Baltimore director of pro personnel Vincent Newsome played the final two seasons (1991 92) of his career for the Browns. He then spent three seasons as a special assignment scout in Cleveland before becoming the Ravens’ West area scout in 1996.
Browns head coach Mike Pettine began his NFL coaching career in Baltimore as a coaching and video assistant in 2002. He was also a defensive quality control coach (2003), defensive assistant (2004) and outside linebackers coach (2005-08) for the Ravens.
Browns offensive line coach Andy Moeller coached the Ravens’ offensive line from 2008-13. During that same period, Browns running backs coach Wilbert Montgomery held the same title in Baltimore. Browns D-line coach Anthony Weaver was a second-round draft choice by the Ravens in 2002. He went on to play four seasons (2002-05) in Baltimore.
Baltimore special teams coordinator/associate head coach Jerry Rosburg was the special teams coordinator for the Browns from 2001-06, while Ravens defensive line coach Clarence Brooks served in the same role with the Browns in 1999.
Browns LB Paul Kruger (2009-12) was selected by the Ravens in the second round of the 2009 draft.

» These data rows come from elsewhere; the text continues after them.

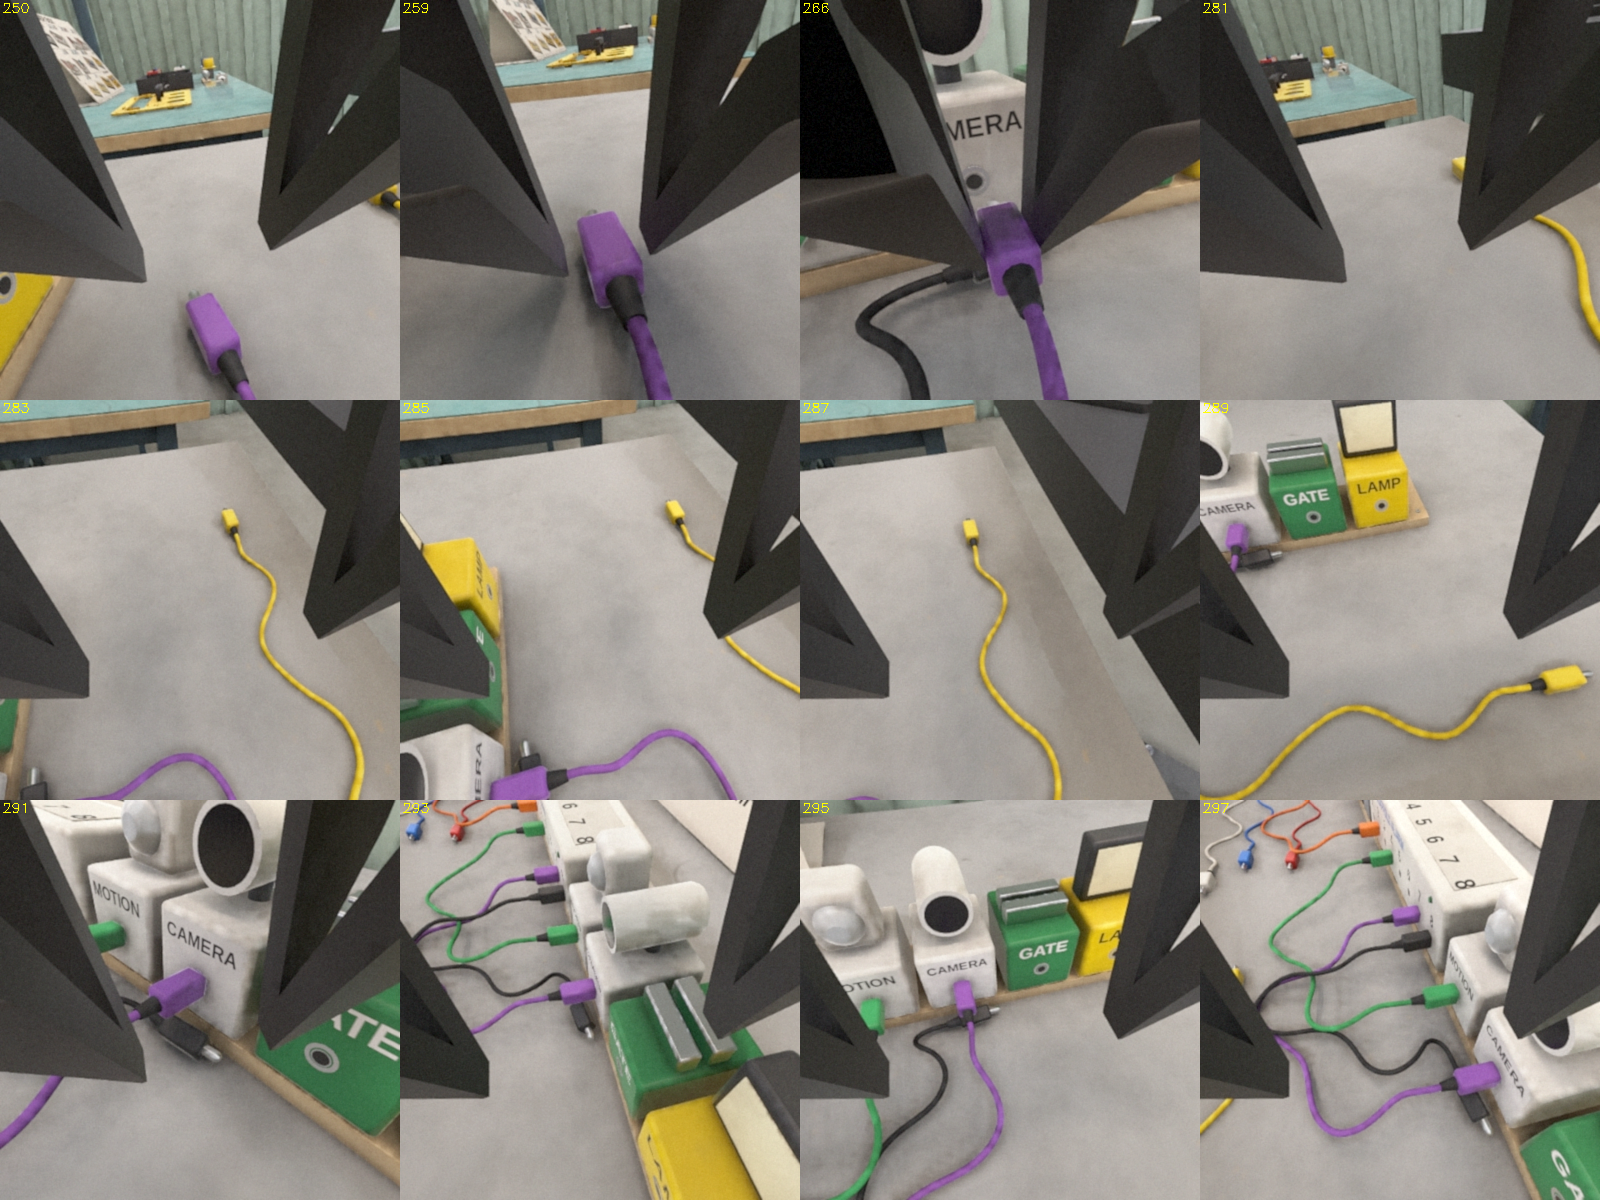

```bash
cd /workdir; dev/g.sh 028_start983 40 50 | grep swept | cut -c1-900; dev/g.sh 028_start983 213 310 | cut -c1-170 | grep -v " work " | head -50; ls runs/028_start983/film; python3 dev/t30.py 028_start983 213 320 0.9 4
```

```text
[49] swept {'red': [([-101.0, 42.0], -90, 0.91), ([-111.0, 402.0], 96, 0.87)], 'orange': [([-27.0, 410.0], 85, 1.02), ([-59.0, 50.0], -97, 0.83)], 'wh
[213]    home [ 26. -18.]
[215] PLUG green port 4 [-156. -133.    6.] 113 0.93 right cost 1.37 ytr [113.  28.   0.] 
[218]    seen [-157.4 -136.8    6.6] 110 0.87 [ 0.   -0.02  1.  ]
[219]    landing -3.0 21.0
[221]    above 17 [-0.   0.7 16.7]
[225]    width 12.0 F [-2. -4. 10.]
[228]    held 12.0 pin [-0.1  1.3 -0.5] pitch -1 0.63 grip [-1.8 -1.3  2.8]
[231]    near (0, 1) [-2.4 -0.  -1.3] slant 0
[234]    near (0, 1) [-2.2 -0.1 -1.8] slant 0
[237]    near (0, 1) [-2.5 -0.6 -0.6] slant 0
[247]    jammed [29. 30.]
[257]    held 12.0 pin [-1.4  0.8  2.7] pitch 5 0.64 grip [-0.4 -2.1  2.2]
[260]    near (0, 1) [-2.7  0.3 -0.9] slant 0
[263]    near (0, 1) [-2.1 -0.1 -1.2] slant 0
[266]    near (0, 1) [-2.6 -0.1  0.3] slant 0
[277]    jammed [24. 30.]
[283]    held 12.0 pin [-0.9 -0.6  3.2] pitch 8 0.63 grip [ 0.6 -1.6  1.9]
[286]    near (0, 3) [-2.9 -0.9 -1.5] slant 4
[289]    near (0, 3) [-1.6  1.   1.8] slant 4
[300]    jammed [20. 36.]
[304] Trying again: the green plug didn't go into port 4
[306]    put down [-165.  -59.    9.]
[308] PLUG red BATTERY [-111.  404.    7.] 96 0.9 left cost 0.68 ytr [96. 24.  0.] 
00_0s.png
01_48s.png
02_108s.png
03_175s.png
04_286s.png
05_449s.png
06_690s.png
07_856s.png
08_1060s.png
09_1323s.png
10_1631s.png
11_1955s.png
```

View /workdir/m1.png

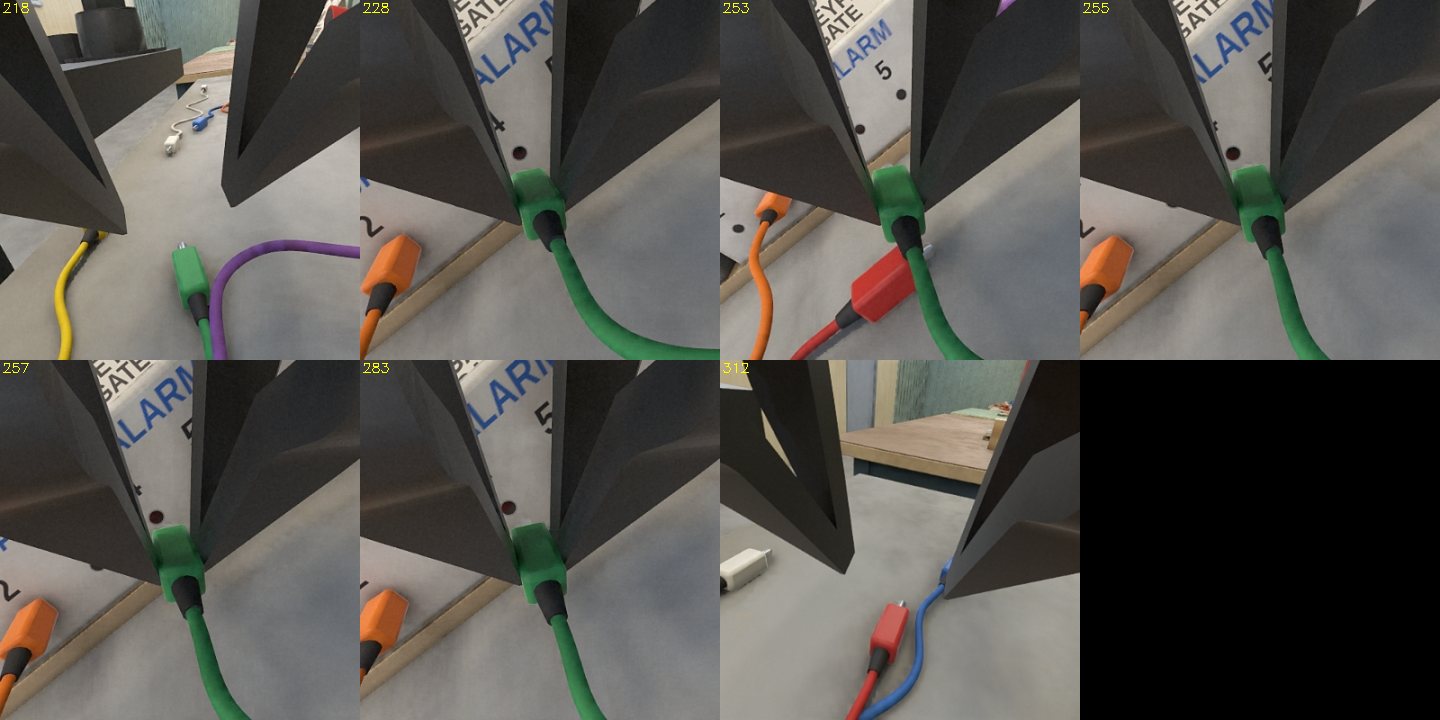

Kruger led Baltimore with 9 sacks in 2012.
Browns S Jim Leonhard started 13 of 16 games for Baltimore in 2008, recording 68 tackles, 1 sack and 1 INT.
Browns senior player personnel associate and Baltimore native Chisom Opara spent the 2004 season as a player personnel assistant with the Ravens after signing with the team as an undrafted free agent in 2003.
Browns offensive coordinator Kyle Shanahan was a member of Ravens offensive coordinator Gary Kubiak’s Texans’ coaching staff during the 2006-09 seasons. After spending time as a WRs coach (2006) and QBs coach (2007), Shanahan coordinated Houston’s offense from 2008-09.
Browns RB Terrance West attended Towson (MD) University (2011- 13), where he scored a total of 84 TDs over three seasons. Also, Browns defensive coordinator Jim O’Neil served as the defensive coordinator and DBs coach for Towson in 2005.
Browns assistant LBs coach Brian Fleury was a graduate assistant at the University of Maryland (2003-04) and the secondary/special teams coordinator at Towson University (2009-12).
Hometown/High School Connections
Ravens senior VP of football administration Pat Moriarty was born in Cleveland and inducted into the athletic Hall of Fame at Benedictine HS. Head coach John Harbaugh (Perrysburg), defensive coordinator Dean Pees (Dunkirk), inside linebackers coach Don Martindale (Dayton) and FB Kyle Juszczyk (Medina) were also born in Ohio.
Ravens RB Fitzgerald Touissaint prepped at Liberty (Youngstown, OH) HS, where he earned All-Conference and All-County honors in 2008.
Several Browns players hail from Maryland: DB Johnson Bademosi (Silver Spring), DB Joe Haden (Fort Washington), DL Phil Taylor (Clinton) and RB Terrance West (Baltimore). Assistant LBs coach Brian Fleury is from Germantown, MD.